Tunisia's Sources of N2O Emissions
Key Insights
Agriculture Dominates The Profile
Tunisia's nitrous oxide emissions are led by agriculture, contributing about two-thirds of the total. Industry adds under a fifth, while energy is a smaller slice at around 6%. Waste and other sources are marginal in comparison. This balance has held for decades, with overall trends largely steered by agriculture.
Post-War Agricultural Rise
After a post-war uptick and a brief pullback in the 1950s, agricultural emissions have risen steadily since the late 1950s. Levels moved from well below 1 megatonne to just over 2 megatonnes in recent years, with only modest swings. This long, gentle climb keeps agriculture as the main driver of Tunisia's N2O trajectory.
Industry And Energy Shifts
Industry expanded through the mid-20th century, declined from the late 1970s to the mid-1990s, and has since stabilized around 0.3 megatonnes. Energy climbed slowly from very low levels and has leveled off since the early 2000s at roughly 0.25 megatonnes. Both remain far smaller than agriculture.
What To Watch Next
Among the major sources, agriculture is still edging upward, while industry and energy appear broadly stable. To curb national N2O emissions, the key will be bending the agricultural trend, with continued stabilization-and, where possible, further reductions-in industry and energy supporting overall progress.
Background
The chart shows a national breakdown by source of the yearly nitrous oxide (N2O) emissions from human activities and processes, expressed as weight in megatonnes (Mt). Human-induced emissions are the main driver of the increasing atmospheric nitrous oxide that is warming our planet. The sources of human nitrous oxide emissions are
- Agriculture
- Energy
- Industry
- Waste
- Other
Agriculture
Emissions related to agriculture are mainly from the use of synthetic fertilizers and manure management.

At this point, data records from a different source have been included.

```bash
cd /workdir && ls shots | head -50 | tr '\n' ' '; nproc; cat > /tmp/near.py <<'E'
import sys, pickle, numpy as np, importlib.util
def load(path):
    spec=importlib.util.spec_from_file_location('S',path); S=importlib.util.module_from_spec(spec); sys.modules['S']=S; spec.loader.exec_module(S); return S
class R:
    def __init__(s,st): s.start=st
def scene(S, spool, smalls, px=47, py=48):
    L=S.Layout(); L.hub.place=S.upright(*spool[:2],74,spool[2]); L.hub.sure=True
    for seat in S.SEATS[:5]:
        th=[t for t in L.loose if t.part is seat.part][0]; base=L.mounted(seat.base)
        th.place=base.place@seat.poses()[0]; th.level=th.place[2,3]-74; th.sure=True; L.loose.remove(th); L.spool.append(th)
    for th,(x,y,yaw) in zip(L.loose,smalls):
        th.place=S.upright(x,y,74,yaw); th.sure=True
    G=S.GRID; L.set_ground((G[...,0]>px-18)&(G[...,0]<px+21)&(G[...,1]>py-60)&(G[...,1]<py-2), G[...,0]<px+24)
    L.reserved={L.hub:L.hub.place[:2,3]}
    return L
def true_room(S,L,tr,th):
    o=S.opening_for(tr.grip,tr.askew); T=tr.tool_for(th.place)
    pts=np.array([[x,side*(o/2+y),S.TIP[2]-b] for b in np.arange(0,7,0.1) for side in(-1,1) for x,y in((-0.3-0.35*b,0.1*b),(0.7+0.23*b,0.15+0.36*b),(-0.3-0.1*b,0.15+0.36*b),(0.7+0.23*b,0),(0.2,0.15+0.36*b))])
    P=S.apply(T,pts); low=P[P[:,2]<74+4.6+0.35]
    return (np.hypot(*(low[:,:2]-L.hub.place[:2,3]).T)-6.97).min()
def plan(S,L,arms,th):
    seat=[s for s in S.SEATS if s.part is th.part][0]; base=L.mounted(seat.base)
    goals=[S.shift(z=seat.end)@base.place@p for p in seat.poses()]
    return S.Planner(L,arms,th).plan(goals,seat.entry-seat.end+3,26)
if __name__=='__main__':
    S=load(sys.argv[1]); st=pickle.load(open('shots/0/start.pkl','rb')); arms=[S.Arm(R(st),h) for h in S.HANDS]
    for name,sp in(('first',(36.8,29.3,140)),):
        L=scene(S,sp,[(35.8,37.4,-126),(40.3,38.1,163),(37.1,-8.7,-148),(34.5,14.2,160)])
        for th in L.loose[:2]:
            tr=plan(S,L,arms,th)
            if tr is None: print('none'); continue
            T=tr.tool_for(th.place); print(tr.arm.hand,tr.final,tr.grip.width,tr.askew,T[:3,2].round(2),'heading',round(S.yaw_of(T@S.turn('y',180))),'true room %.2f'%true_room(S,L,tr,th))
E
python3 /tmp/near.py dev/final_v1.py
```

Synthetic fertilizer, used for agricultural processes, contains a lot of nitrogen. That nitrogen in the soil reacts and causes considerable N2O emissions. The use of excess fertilizer, meaning more fertilizer than the plants can use to grow, causes even higher relative emissions. Applying the right amount of fertilizer at the right time can reduce N2O emissions. There are many technical solutions to reduce emissions while keeping, or even increasing, agricultural yields.
When manure is left on the field or otherwise managed in dry processes, it emits considerable amounts of nitrous oxide. Manure can be managed by wet processes, which reduces nitrous oxide emissions but increases methane emissions. Some technical solutions focus on modifying the animal feed to reduce the nitrogen in the manure, thereby reducing nitrous oxide emissions.
Energy, Industry, Waste, and Other
All non-agricultural categories together have much lower emissions than agricultural emissions alone.
N2O emissions related to energy are almost all from the combustion of fossil fuels. For example, the combustion of fossil fuels in power plants, cars, and airplanes not only causes CO2 emissions but also emits nitrous oxide (N2O). Any advances to reducing fossil fuel dependency will thus also reduce nitrous oxide emissions.
Most industry-related emissions are from the chemical industry for producing fertilizer, nylon, and similar products. Technologies are available to reduce emissions in these processes.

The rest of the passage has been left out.